Vegan Chili Cheeze Nachos
Vegan Chili Cheeze Nachos
Ingredients
For the chili:
Black Beans | 1 15 oz can
Pinto Beans | 1 15 oz can
Kidney Beans | 1 15 oz can
Corn | 1 15 oz can
Tomato Sauce | 1 15 oz can
Tomato Paste | 1 6 oz can
Vegetable Broth | 1 cup
Chili Powder | 1.5 tbsp
Garlic Powder | 1 tsp
Paprika | 1 tsp
Black Pepper | 1 tsp
Olive Oil | 1 tbsp
Rest of Ingredients:
Cheeze Sauce | 1 batch
Salsa | 1 16 oz jar for serving
Chips | 1 bag for serving
Diced Jalepeños | for serving
Sour Cream | for serving
Directions
1. Start by making the vegan chili - Heat olive oil over medium heat.
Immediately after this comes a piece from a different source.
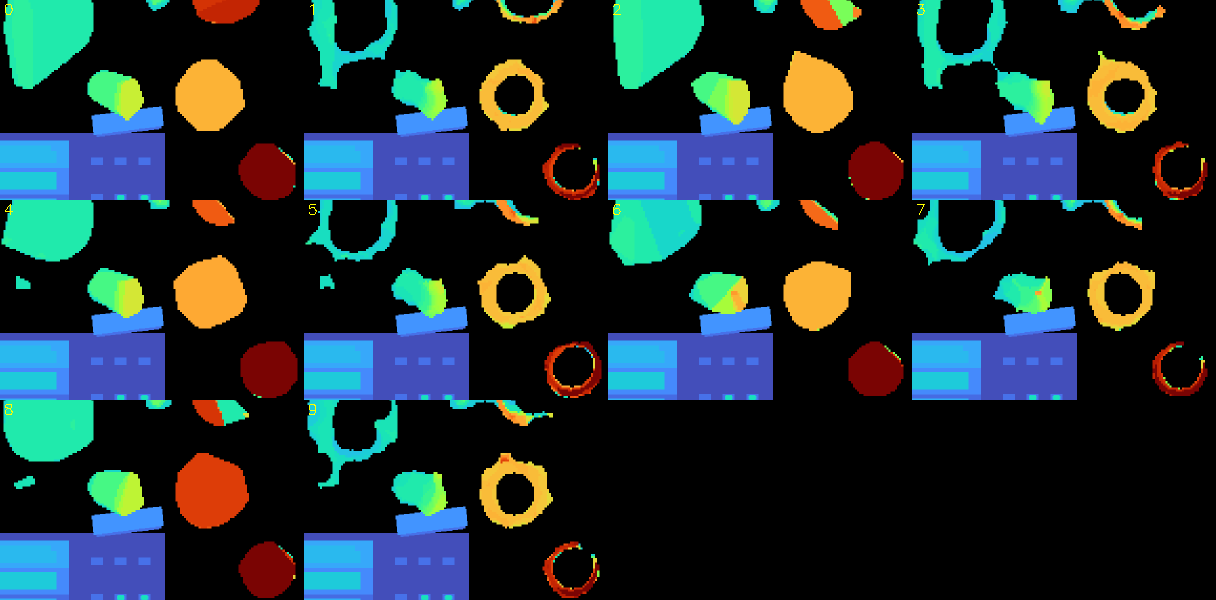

Add spices to form a roux. Add tomato paste and mix together. Add remaining ingredients and bring to a boil. Simmer for 30 minutes.
2. While simmering, make the batch of cheeze sauce.
3. Preheat oven to 375.
4. On a parchment paper lined baking sheet, add a layer of chips, chili, and vegan cheeze. Bake for 10 minutes.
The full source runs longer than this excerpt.